Любила ли она Александра? Он близок ей, и все же оставался немного чужим, русским, тем, кто навязывал эстонскому городу Тарту свои правила.
Да, он осуждал русификацию, говорил по-немецки и немного по-эстонски (сказался год в Петербурге, общение с финнами, языки похожи), но Александр был чужим. Все равно чужим. И Меелике решила смириться с волей семьи. Ее любовь к нему теперь казалась просто привязанностью, дружбой, капризом придирчивой девицы, выбравшей себе необычного кавалера-иноземца.
- Это была вспышка, обман, игра. Забуду - подумала она.
Александр просидел в кирхе до прихода пастора. Выйдя из своего удивительного, похожего на явь, сна, он перестал ждать Меелику, чувствуя, что она отреклась от всех своих прежних обещаний. Но выбираться через крышу не рискнул. Пастор открыл дверь и выпустил всклоченного, расстроенного юношу, которого собирался женить.
- Она не пришла, святой отец.
- Бывает. Бог утешит тебя, сын мой - простер над головой руку.
Он ушел, не оглянувшись.
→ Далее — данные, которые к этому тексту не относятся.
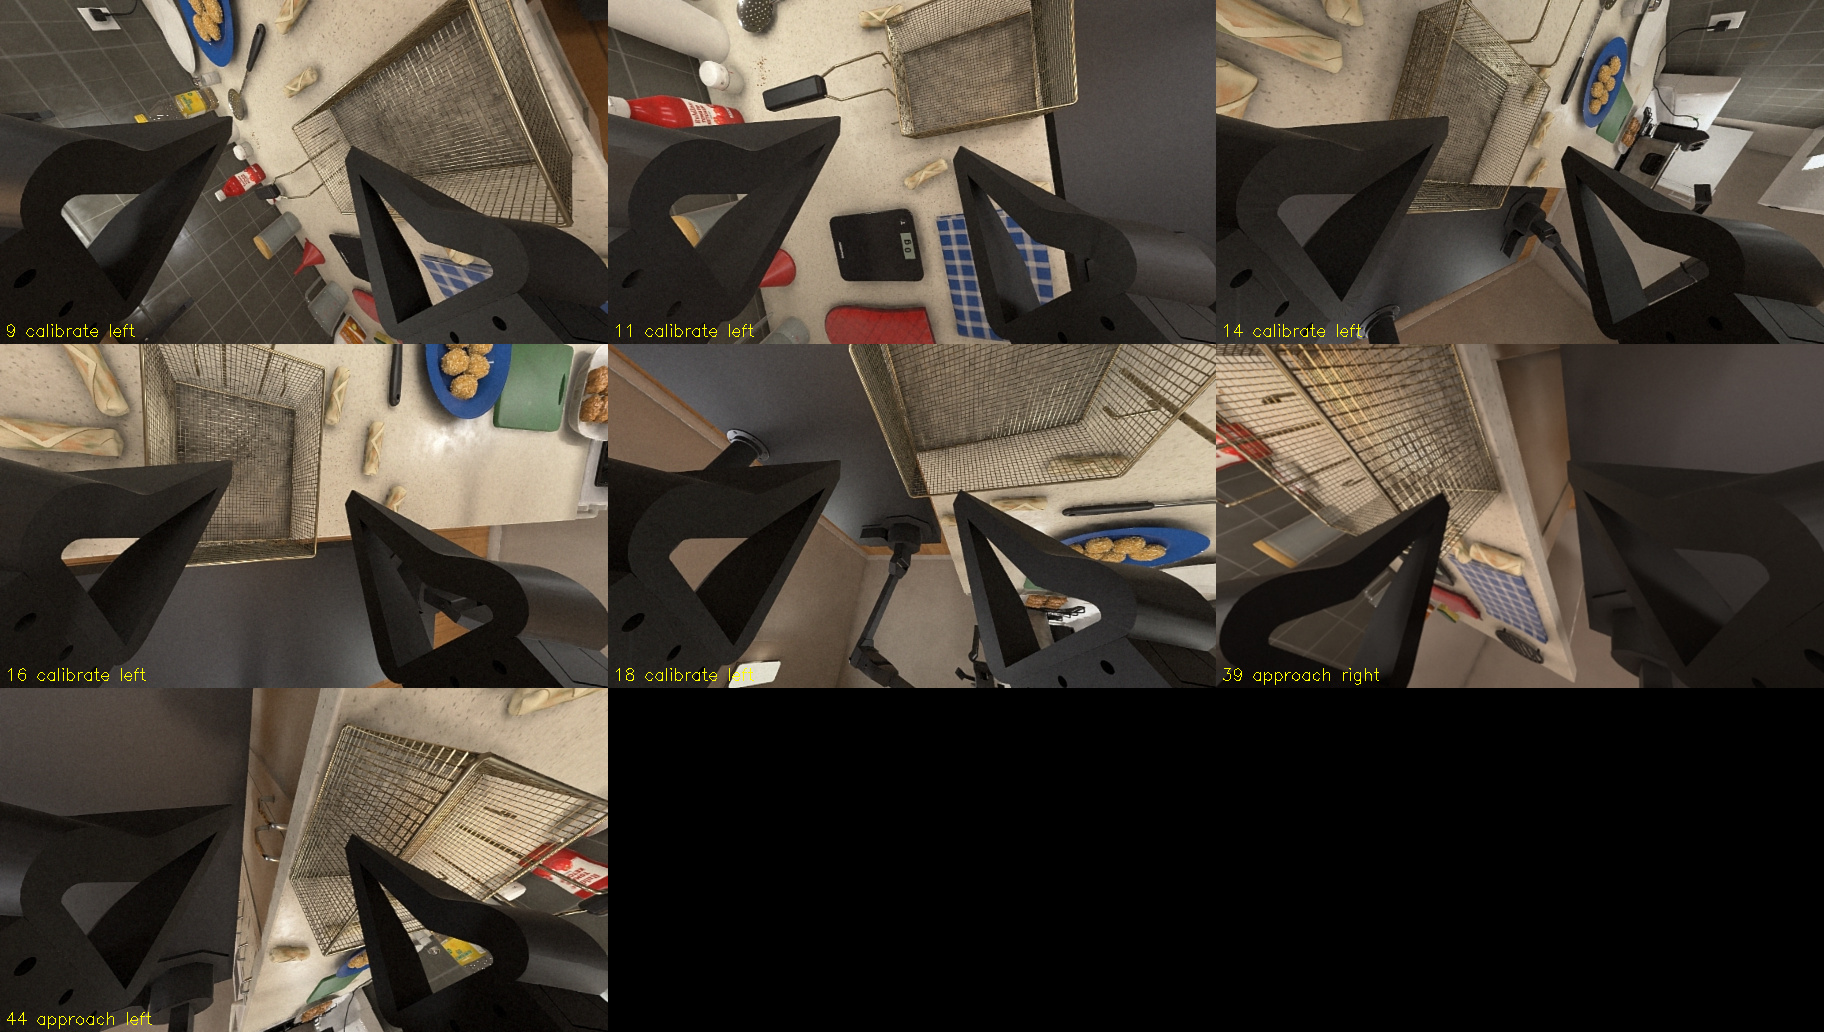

С Юрьевым было покончено еще в это утро.
6. Нарвская газета.
Безумная мысль издавать свою собственную газету пришла в голову Александру Барченко поздним вечером, когда он вернулся в съемную комнатку, бесцельно прождав редактора "Новостей Нарвы". В "Новостях" две недели назад опубликовали два его мистических рассказа: один об ученом, открывшем "лучи смерти", а второй - про шпиона, идущего в Шамбалу с проводником-непальцем.
- Увлекательно пишите, молодой человек - снисходительно сказал редактор, но гонорар - через две недели, не раньше.
Ровно 14 дней спустя голодный Александр уже утром встал у двери "Новостей Нарвы", надеясь застать приход редактора. Он ждал утром, ждал днем. Никто не приходил. Наконец обессиленный сочинитель решился спросить у соседей, куда запропастились "Новости".
- Да они вчера закрылись, беспечно ответили ему, собрали все и уехали.
- А как же табличка?
- Табличку потом снимут, когда их кабинет другим сдадут.
Барченко остался без гроша. На телеграммы отец не отвечал.